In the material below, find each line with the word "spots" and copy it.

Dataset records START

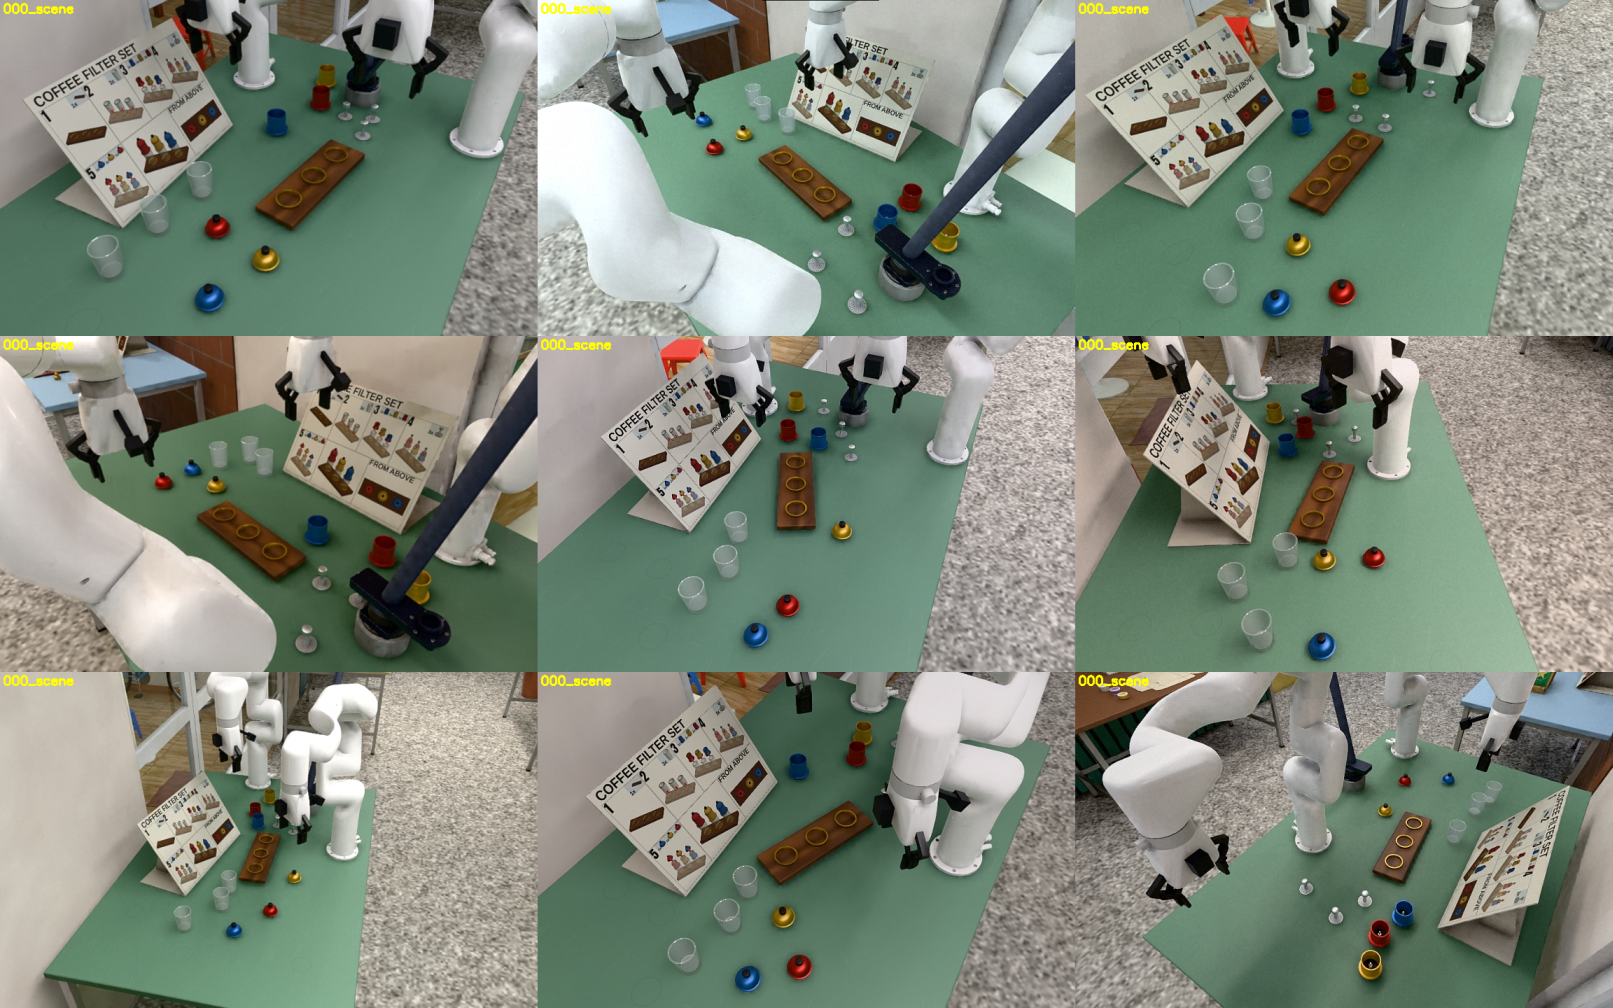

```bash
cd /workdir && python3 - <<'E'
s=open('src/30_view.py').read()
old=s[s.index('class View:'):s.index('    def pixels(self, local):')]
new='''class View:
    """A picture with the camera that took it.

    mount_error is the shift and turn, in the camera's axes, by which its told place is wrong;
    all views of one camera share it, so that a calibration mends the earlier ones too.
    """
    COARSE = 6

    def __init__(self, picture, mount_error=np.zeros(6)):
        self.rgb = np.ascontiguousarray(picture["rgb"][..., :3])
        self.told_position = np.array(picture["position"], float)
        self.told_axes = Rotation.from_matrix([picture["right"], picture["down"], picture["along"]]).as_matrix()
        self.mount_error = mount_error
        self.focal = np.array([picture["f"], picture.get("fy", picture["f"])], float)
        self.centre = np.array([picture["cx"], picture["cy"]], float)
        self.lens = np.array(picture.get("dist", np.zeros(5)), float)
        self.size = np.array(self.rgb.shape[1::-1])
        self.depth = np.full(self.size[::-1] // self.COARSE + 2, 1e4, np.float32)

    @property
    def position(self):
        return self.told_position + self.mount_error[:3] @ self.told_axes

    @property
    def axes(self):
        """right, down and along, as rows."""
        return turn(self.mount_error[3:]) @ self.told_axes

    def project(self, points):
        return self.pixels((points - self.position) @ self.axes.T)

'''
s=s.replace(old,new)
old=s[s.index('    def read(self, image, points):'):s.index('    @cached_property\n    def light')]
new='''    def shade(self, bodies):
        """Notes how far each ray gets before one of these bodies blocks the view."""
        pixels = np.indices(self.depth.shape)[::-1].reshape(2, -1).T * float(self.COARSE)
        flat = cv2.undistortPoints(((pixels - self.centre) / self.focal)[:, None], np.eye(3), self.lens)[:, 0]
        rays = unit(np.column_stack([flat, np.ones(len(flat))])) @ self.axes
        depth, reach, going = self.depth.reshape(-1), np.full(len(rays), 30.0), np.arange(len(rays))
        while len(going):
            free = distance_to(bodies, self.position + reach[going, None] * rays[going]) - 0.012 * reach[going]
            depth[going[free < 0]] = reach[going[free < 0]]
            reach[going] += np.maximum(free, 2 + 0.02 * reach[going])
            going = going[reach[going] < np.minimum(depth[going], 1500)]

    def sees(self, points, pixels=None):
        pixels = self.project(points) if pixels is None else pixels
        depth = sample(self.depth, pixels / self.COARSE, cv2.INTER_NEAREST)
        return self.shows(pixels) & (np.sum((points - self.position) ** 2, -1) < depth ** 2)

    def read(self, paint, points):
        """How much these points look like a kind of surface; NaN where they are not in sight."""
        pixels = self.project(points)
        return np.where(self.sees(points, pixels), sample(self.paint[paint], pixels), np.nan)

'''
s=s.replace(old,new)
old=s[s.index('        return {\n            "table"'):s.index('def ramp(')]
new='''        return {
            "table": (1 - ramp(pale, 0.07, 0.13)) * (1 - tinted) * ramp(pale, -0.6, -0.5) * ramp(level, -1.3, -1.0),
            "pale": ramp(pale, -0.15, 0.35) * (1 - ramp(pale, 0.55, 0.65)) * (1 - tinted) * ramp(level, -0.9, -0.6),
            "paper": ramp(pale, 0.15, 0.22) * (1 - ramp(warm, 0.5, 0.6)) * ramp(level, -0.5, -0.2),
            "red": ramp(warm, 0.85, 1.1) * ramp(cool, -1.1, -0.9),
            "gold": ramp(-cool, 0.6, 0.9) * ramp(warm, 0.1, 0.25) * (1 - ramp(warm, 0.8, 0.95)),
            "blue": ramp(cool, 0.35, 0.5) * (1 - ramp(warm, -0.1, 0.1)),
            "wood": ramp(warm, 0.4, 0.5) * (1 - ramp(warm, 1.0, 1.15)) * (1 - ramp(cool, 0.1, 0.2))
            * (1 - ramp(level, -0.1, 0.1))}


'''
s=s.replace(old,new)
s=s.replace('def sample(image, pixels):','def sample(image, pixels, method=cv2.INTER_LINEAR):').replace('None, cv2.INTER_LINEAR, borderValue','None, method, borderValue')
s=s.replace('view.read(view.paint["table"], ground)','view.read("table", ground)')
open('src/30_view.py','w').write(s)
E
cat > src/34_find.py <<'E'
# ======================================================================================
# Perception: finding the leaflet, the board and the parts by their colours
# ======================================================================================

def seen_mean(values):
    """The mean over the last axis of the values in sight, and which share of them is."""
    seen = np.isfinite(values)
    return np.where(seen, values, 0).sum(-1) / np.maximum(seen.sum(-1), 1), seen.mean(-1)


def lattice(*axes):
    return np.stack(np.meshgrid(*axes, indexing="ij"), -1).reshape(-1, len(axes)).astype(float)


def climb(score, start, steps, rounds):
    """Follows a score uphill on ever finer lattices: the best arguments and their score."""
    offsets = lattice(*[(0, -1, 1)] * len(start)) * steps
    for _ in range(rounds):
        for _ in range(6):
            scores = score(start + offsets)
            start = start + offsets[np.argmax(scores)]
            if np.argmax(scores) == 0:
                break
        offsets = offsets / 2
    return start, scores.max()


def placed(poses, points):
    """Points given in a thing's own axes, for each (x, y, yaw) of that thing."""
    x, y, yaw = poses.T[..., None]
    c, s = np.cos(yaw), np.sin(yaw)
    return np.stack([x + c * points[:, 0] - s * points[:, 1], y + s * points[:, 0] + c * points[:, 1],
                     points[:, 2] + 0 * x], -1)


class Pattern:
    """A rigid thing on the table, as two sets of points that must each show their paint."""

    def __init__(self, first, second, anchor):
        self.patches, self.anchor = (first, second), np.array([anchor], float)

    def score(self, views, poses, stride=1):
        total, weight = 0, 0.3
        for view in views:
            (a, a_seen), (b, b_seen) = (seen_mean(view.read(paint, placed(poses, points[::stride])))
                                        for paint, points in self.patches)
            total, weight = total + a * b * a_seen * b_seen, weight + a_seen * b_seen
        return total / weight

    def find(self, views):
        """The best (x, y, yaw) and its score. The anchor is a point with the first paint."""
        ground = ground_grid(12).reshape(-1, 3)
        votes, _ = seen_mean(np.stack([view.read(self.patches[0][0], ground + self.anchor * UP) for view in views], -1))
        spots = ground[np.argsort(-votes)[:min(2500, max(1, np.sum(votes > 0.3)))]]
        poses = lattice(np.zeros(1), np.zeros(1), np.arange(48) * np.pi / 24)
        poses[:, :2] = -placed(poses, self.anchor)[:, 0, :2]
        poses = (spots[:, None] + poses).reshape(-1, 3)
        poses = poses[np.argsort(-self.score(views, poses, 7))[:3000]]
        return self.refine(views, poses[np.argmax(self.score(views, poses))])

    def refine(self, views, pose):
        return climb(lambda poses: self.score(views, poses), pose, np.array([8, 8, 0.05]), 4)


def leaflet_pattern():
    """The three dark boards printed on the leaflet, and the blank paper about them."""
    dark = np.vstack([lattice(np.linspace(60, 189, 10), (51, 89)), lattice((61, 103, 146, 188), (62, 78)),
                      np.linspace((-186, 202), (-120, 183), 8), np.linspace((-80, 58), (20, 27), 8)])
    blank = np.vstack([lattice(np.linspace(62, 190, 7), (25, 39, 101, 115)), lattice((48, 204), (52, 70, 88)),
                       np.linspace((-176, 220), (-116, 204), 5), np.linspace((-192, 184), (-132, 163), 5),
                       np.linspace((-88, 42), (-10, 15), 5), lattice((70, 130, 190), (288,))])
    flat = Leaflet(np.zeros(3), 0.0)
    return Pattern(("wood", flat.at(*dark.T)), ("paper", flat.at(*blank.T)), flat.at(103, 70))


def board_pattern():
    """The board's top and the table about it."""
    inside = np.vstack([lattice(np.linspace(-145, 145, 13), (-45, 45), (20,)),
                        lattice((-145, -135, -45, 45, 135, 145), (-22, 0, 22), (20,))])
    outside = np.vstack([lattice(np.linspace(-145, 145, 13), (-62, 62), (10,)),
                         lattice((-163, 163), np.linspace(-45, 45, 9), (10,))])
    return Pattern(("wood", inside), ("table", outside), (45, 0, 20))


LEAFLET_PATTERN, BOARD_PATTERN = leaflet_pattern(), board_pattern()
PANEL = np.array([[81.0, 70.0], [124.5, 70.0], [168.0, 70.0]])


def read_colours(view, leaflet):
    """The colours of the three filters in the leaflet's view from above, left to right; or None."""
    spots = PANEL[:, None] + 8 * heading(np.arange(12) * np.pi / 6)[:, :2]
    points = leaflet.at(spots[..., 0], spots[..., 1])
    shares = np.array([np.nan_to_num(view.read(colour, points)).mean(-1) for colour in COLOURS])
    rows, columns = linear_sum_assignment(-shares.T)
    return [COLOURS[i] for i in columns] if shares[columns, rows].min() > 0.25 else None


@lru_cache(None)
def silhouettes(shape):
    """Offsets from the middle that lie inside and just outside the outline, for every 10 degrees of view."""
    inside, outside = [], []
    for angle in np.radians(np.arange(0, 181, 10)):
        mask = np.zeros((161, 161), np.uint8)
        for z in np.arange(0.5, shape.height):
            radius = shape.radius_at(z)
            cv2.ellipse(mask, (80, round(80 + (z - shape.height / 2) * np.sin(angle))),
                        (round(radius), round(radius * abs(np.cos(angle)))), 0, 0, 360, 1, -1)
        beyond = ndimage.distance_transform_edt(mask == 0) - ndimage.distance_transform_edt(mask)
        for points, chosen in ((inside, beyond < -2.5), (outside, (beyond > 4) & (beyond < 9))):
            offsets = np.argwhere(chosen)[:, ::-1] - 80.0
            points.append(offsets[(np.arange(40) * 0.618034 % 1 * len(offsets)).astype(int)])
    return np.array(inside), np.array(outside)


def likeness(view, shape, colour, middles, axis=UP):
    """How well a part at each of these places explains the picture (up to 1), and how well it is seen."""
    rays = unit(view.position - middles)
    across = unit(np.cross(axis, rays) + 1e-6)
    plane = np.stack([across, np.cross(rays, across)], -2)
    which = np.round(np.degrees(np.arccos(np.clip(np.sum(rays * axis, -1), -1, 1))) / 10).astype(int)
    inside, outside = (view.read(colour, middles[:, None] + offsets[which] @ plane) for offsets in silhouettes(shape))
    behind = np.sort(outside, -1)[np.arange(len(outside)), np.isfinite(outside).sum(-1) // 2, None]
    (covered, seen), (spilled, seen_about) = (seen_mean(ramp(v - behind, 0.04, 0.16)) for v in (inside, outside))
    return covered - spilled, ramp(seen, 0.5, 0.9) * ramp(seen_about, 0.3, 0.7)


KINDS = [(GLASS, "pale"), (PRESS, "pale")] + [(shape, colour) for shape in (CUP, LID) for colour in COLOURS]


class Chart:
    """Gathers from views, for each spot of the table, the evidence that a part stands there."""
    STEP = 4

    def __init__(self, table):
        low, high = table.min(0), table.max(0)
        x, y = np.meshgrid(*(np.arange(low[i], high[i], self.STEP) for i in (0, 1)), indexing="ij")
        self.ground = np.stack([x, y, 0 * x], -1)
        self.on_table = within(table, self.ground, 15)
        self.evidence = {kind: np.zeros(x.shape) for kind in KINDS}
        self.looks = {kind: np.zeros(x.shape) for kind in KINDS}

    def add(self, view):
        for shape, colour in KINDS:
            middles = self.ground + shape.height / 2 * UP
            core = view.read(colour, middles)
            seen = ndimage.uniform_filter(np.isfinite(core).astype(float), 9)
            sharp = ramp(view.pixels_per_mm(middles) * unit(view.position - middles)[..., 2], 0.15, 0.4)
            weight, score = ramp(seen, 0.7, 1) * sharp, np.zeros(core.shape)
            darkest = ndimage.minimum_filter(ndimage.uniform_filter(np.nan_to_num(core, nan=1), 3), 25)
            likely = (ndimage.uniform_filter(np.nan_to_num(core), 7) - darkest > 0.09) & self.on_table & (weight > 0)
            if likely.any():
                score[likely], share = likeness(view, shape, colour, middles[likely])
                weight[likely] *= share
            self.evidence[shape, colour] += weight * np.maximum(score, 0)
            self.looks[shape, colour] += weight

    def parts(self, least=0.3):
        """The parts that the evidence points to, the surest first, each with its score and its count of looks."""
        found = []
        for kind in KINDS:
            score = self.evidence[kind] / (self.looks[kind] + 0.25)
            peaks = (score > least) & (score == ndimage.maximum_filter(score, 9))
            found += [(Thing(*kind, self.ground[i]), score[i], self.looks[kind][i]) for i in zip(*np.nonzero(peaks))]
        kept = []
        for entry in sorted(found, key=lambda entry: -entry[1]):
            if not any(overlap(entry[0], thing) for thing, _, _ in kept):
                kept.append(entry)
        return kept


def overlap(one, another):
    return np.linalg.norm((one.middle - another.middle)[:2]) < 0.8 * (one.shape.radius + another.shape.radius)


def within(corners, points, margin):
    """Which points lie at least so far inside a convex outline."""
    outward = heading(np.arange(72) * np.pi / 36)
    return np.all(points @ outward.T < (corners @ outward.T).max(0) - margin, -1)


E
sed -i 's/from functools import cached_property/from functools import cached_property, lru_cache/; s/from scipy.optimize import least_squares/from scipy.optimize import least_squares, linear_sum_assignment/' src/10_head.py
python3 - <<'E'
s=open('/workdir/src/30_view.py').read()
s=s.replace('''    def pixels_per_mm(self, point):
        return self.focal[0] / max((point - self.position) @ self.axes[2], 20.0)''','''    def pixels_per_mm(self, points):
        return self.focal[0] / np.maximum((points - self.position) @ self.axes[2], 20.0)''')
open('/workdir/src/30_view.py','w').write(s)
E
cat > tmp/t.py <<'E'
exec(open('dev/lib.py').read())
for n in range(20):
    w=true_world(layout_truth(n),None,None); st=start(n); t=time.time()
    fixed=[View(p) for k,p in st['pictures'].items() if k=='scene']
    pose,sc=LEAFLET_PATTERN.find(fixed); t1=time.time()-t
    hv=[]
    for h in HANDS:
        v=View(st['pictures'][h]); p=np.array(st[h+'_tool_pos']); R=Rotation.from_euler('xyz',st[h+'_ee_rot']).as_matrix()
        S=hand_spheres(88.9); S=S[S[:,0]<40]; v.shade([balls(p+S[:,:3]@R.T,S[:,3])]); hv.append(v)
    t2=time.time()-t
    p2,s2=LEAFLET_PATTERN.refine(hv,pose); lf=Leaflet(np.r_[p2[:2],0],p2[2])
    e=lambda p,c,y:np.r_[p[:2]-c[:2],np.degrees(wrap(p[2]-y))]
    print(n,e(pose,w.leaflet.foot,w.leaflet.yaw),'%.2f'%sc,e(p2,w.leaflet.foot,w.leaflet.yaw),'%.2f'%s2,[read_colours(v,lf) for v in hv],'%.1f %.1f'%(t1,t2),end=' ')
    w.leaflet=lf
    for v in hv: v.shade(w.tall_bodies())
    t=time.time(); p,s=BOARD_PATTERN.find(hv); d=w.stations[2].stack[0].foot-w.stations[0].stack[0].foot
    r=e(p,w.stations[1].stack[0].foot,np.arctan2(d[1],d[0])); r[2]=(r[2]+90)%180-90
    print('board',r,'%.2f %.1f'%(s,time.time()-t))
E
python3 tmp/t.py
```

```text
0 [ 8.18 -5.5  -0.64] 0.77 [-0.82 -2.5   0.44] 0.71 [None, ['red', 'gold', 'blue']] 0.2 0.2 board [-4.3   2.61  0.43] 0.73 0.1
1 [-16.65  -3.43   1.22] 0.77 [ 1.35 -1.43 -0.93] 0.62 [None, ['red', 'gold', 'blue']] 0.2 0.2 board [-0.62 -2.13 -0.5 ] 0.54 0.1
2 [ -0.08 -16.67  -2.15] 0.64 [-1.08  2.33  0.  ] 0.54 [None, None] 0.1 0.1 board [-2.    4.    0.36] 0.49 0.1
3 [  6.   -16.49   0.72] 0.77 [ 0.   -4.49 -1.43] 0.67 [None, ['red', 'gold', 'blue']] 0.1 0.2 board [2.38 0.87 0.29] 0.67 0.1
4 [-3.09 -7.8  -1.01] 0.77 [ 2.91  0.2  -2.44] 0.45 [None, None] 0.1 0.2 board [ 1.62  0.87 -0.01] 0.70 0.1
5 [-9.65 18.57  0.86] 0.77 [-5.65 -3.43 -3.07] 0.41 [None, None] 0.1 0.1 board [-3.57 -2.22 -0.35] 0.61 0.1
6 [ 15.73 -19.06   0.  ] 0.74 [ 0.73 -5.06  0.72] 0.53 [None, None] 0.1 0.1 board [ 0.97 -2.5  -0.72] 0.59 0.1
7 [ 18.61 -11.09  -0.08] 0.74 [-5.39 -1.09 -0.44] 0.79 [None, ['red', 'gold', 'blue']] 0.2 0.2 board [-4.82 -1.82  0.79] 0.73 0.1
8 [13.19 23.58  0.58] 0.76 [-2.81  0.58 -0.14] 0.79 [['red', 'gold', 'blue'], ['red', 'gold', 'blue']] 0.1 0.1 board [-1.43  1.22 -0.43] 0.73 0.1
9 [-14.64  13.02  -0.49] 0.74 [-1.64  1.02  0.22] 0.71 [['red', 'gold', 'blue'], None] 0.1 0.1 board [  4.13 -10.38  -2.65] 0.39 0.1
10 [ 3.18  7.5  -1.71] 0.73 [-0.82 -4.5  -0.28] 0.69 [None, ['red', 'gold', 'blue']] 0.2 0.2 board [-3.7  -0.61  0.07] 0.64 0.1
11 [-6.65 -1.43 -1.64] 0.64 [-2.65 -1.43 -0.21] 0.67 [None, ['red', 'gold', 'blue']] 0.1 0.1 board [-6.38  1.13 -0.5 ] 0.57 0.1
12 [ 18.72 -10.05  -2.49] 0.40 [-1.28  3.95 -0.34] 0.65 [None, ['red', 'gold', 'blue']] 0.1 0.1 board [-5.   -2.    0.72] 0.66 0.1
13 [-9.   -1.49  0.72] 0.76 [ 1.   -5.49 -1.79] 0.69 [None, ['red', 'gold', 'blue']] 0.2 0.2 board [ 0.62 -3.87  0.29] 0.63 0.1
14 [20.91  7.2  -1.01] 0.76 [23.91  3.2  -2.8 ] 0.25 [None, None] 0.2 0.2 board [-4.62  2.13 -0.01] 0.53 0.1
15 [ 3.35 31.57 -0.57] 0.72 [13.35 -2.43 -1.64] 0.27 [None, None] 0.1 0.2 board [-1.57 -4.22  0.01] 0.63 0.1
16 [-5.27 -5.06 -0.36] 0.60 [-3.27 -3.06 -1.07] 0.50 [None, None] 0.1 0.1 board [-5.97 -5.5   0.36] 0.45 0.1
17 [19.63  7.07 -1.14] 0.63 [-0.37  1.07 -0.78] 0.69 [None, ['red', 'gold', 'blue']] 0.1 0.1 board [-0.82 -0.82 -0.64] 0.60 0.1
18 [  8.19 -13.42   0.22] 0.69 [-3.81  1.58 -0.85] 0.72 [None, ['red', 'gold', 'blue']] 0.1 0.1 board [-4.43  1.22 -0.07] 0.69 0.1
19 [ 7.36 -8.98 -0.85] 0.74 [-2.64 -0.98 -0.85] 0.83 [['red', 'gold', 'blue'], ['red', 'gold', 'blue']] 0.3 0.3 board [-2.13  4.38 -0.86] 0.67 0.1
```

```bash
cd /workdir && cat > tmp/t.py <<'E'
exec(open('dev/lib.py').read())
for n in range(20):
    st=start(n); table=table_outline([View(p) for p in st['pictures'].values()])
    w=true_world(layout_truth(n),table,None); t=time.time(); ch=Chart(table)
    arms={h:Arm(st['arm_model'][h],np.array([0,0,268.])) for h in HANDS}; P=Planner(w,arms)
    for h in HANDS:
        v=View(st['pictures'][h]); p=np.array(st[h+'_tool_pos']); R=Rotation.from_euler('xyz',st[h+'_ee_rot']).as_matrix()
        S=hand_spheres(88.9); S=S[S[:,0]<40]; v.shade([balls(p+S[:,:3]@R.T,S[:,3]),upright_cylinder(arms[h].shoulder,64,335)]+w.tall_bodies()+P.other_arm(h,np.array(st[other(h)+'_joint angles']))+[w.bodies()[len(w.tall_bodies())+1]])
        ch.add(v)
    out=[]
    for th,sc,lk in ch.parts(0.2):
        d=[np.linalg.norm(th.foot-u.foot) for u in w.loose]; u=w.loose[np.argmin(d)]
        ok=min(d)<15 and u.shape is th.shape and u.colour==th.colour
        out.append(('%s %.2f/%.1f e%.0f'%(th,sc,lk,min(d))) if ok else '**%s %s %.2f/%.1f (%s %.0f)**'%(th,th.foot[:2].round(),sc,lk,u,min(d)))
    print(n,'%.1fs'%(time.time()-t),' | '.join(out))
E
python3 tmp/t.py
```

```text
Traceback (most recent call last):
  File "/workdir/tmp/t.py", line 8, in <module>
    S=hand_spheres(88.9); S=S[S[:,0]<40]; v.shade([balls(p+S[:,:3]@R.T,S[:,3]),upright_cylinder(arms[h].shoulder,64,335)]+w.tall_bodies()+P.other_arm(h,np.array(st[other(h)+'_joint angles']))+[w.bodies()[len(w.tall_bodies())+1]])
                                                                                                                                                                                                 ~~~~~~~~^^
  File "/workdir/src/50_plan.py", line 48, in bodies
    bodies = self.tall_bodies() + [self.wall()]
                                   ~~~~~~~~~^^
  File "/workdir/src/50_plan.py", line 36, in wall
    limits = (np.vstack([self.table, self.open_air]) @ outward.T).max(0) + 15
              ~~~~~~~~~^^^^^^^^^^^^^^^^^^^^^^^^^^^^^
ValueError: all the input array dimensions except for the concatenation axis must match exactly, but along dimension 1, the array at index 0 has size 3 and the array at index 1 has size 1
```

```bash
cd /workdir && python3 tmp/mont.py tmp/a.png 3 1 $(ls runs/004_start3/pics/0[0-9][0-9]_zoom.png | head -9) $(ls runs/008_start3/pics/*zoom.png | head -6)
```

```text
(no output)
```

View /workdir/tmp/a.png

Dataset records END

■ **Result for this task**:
        spots = ground[np.argsort(-votes)[:min(2500, max(1, np.sum(votes > 0.3)))]]
        poses = (spots[:, None] + poses).reshape(-1, 3)
    spots = PANEL[:, None] + 8 * heading(np.arange(12) * np.pi / 6)[:, :2]
    points = leaflet.at(spots[..., 0], spots[..., 1])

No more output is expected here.